FIG 1 .

Schematic description of the model. (A) Activator A activates its own transcription and transcription of R, while R represses the transcription of A. Numbers of protein A, N_A, and protein R, N_R, were simulated stochastically. The cell volume is denoted by Ω; hence, the densities of proteins A and R are given by $N_A/\Omega$ and $N_R/\Omega$, respectively.
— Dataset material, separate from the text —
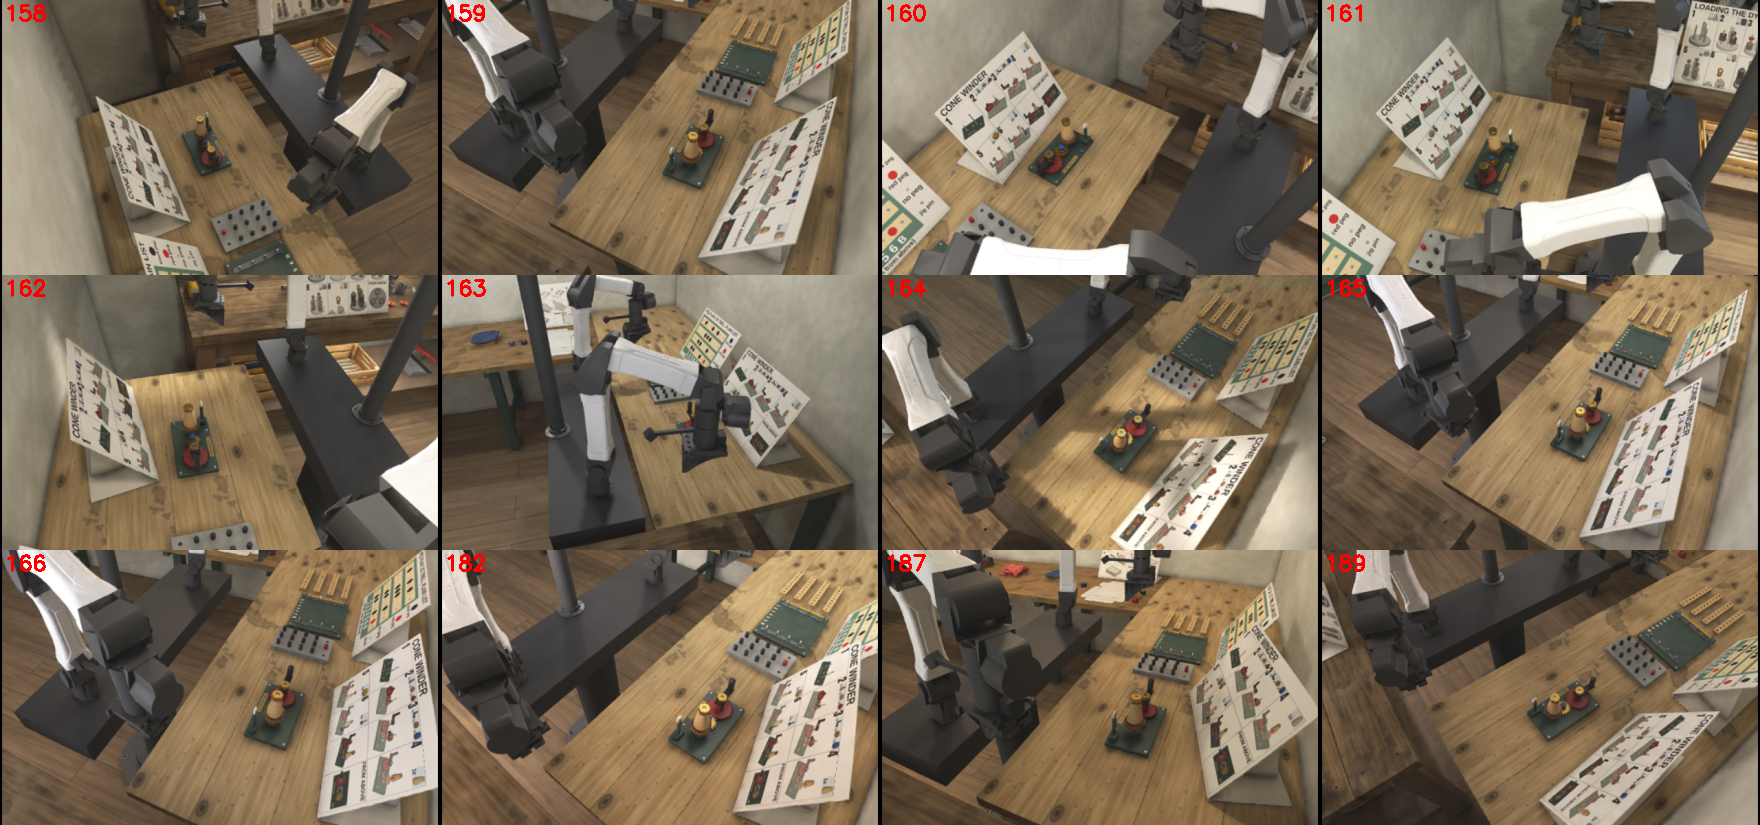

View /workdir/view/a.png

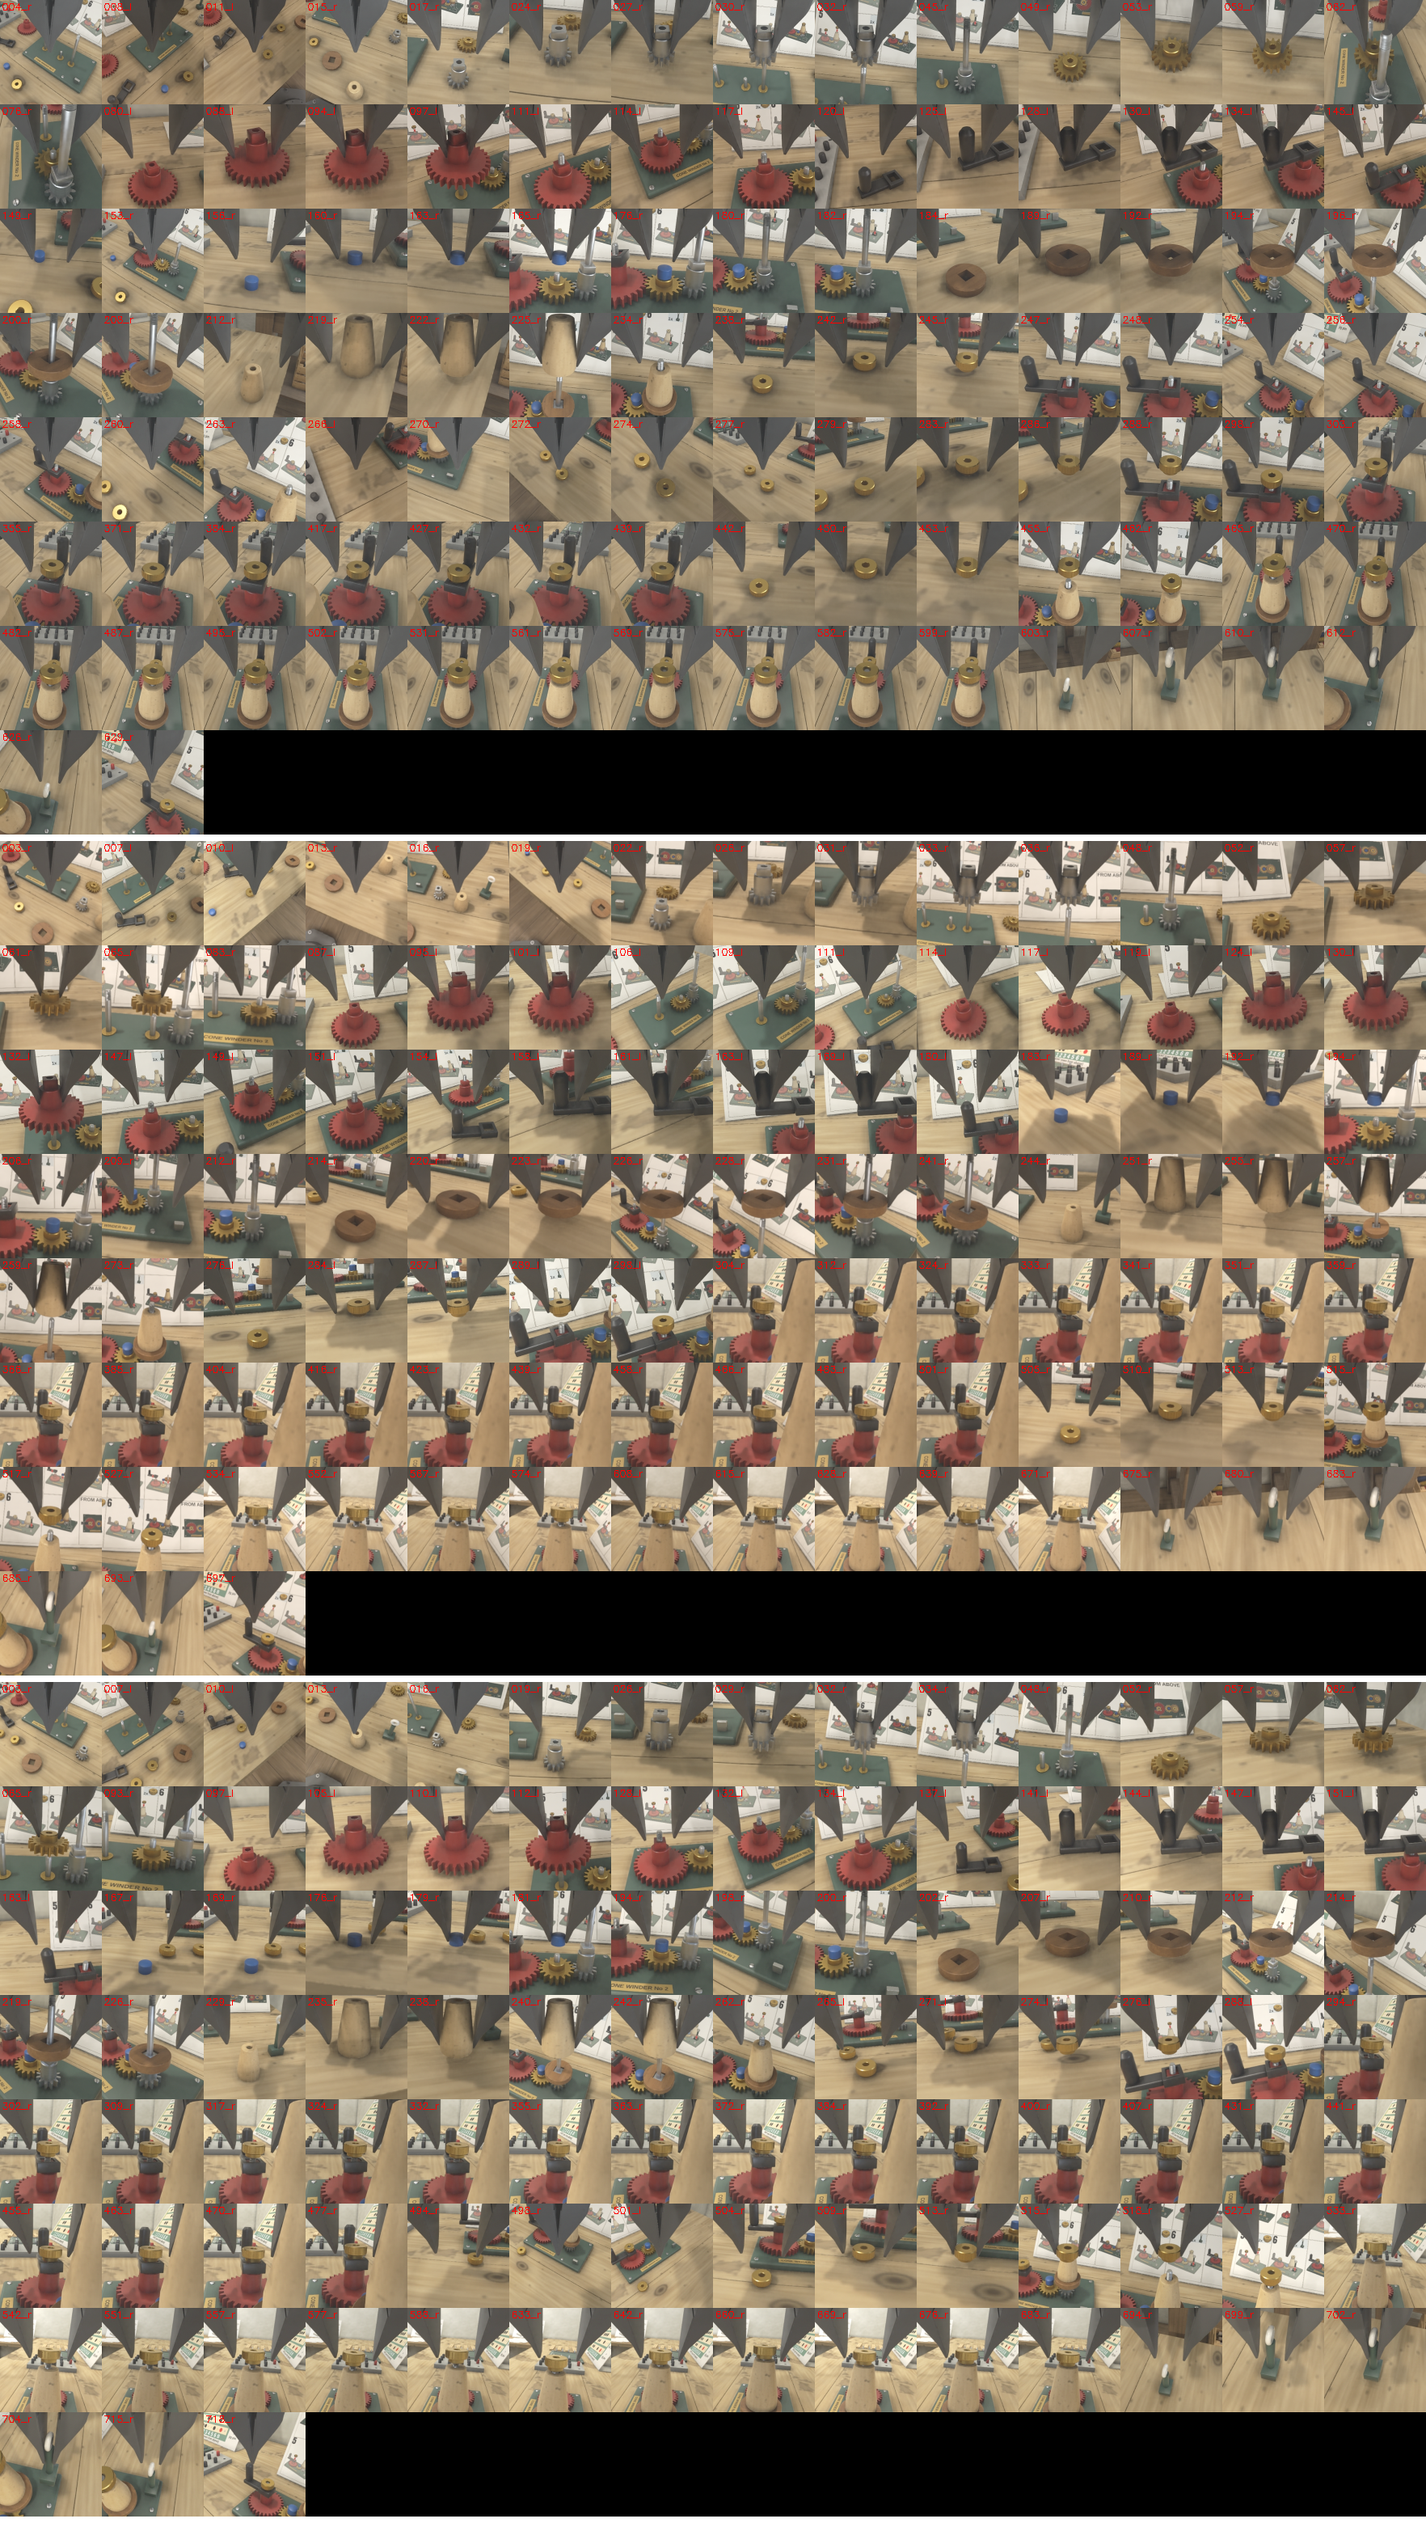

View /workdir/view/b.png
The production rates of A and R are assumed to be $P_A^0\left({\Phi }_A,{\Phi }_R\right)\cdot \Omega \cdot g$ and $P_R^0\left({\Phi }_R\right)\cdot \Omega \cdot g$, respectively, where $P_X^0$ includes the effect of the activation and repression with Hill coefficient 2. The proportionality to cell volume Ω is due to the assumption that the gene copy number grows with the cell volume, while the proportionality to cell growth rate g is introduced as the simplest way to include the slowing down of the metabolism with the nutrition availability. Similarly, the active degradation of the protein is assumed to be proportional to g(n). The cell volume grows exponentially with nutrition (n)-dependent growth rate. The time unit is chosen so that the highest growth rate in very rich medium becomes unity. The nutrients diffuse with diffusion rate D and are consumed by the growing cells, with a proportionality constant between the growth rate and consumption rate of ω. A cell division happens when volume Ω reaches the threshold 2Ω₀, and proteins are stochastically separated to the two daughter cells. (B) As cells divide, cells interact mechanically to push each other, and eventually form a nearly circular colony.